Others were Tip Top (sliced bread packaged in a crackling half-paper half-plastic wrapping), Blue Band magarine (in the original tin with a boy’s photo on it), pyramid-shaped Kenya Cooperative Creameries (KCC) milk packs, sugar (from Mumias in present day Kakamega county, our own in Kakira and Lugazi by then having been hopelessly mismanaged and renovated almost a decade later) and salt (from Lake Magadi, again our own Lake Later Salt Works in Kasese having been run down but to date never renovated!). There were also Tree Top (a honeyed soft drink which consumers had to mix with some water in order to bring down the sweetness to manageable levels) which, some say, if you insisted on drinking undiluted went right through your digestive system and uncontrollably came out when least expected. They also brought Sportsman_cigarretes and _Pilsner beer as well as tooth paste andpowder soap (which, whatever the brand, we conveniently referred to as Colgate and Omo). However, as individual smugglers climbed up Manslow’s pyramid, they started coming back with Seiko or Oris analogue watches (complete with nobs which if you did not remember or know how to rewind in the evening made you wake up to a wrong time the following day) and Phillips or Sanyu record players.

Naturally, in order to make the record players functional, the international cross-border traders had to also bring Eveready dry batteries and vynil records (including of Babukusu music). And, yes, one of the most popular vynil records was about the dilemma Agnes Nandutu had left for her husband and children as well as relatives and friends. The other was in aclamation of the chaos in Chepkube and its sister markets:

Chebkube, isoko ya magendo oho!
Chepkube, isoko ya magendo…

(There were, in addition, other varieties of music, especially from the Dholuos such as Oluoch Kanindo)

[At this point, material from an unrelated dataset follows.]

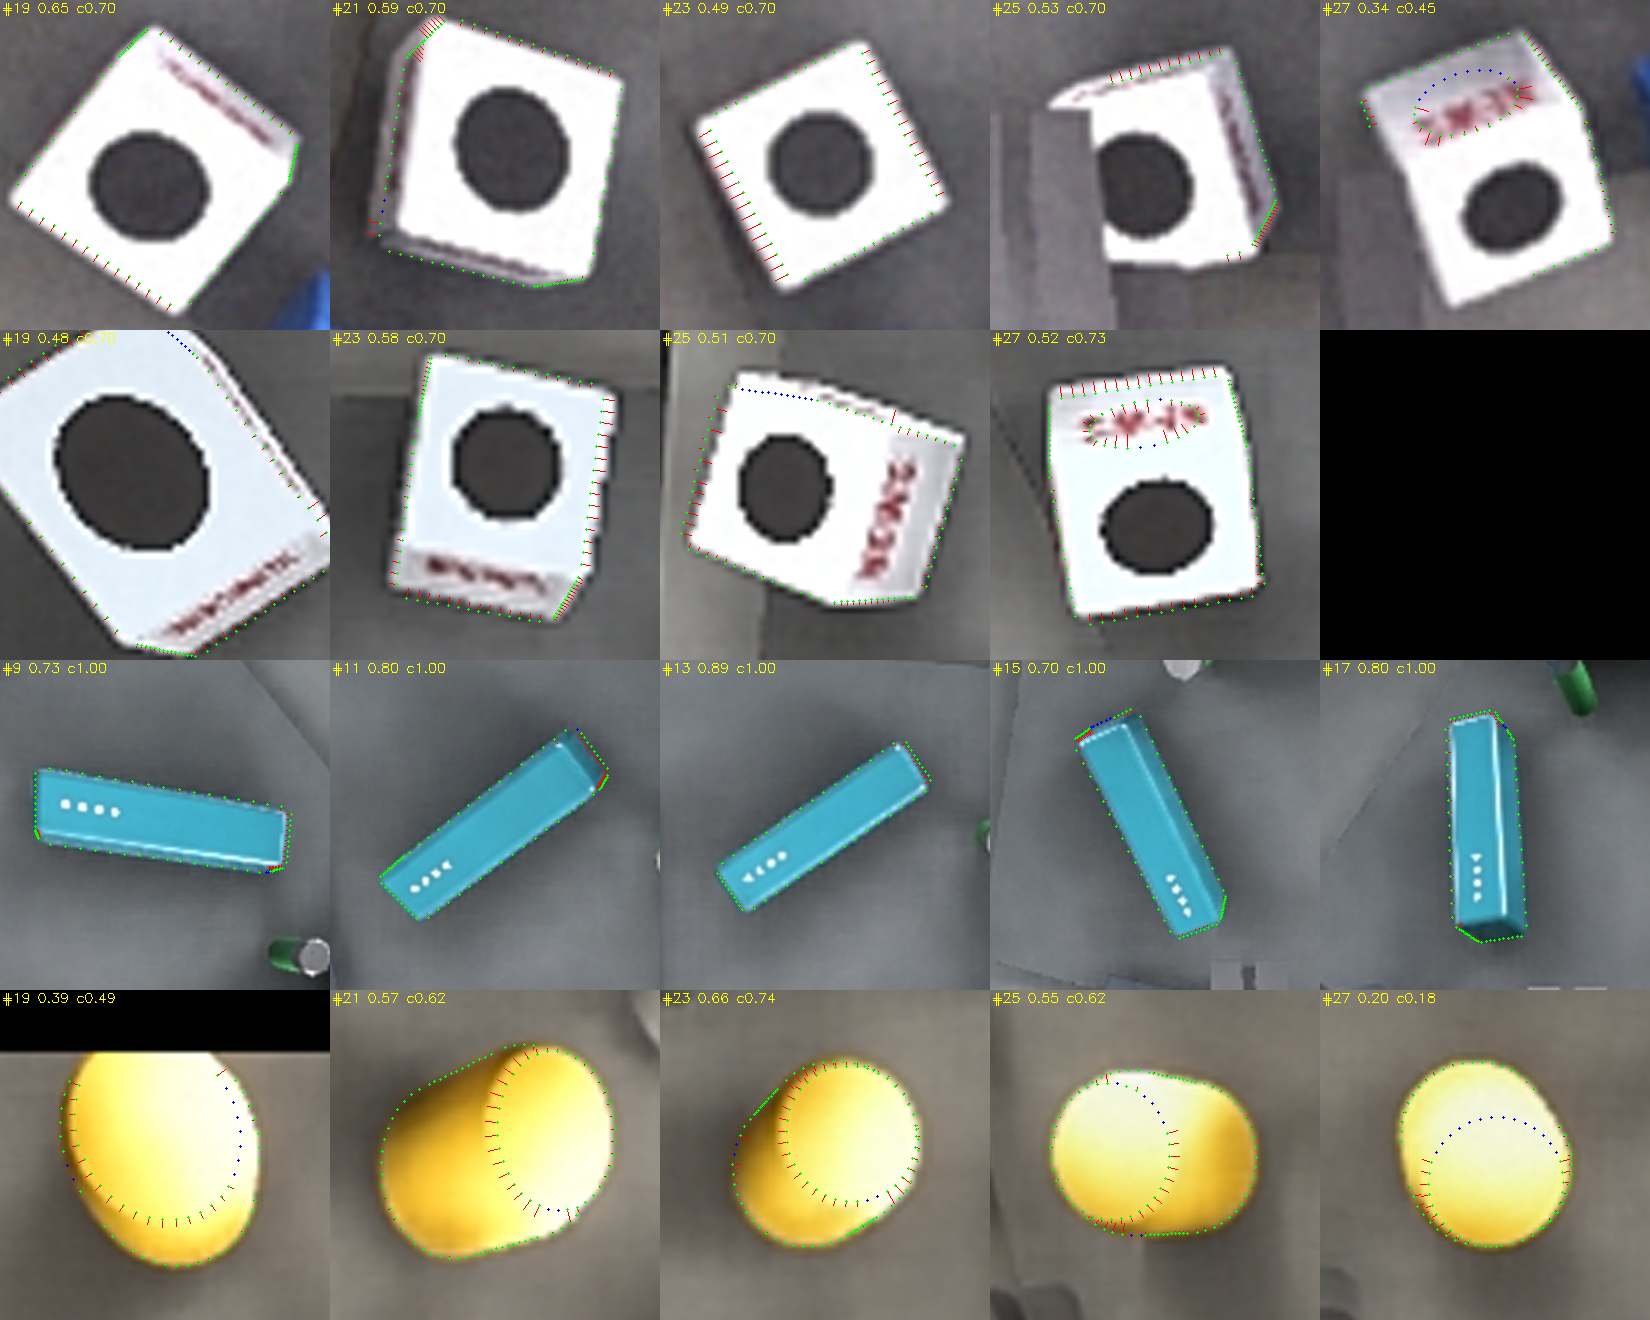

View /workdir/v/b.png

But by then Amin had already posted anti-smuggling unit soldiers along the entire border, from the source of Lwakhakha high up in the mountains to down in the wetlands of Majanji on Lake Victoria, to prevent magendo. The soldiers grabbed those hard won items from the poor chaps, either during the crossing into Kenya or during the return into Uganda, making many a would-be smuggler arrive back home with only backet-loads of tears. Often they killed in order to take away the items, if the so called smugglers insisted on not throwing the items away at the sound of bullets. While some confiscated items initially became property of the Amin government, in due course the soldiers whether on duty or not, and various masqueraders, used guns and all sorts of other explosive devises to threaten the smugglers before taking over the items for personal profit.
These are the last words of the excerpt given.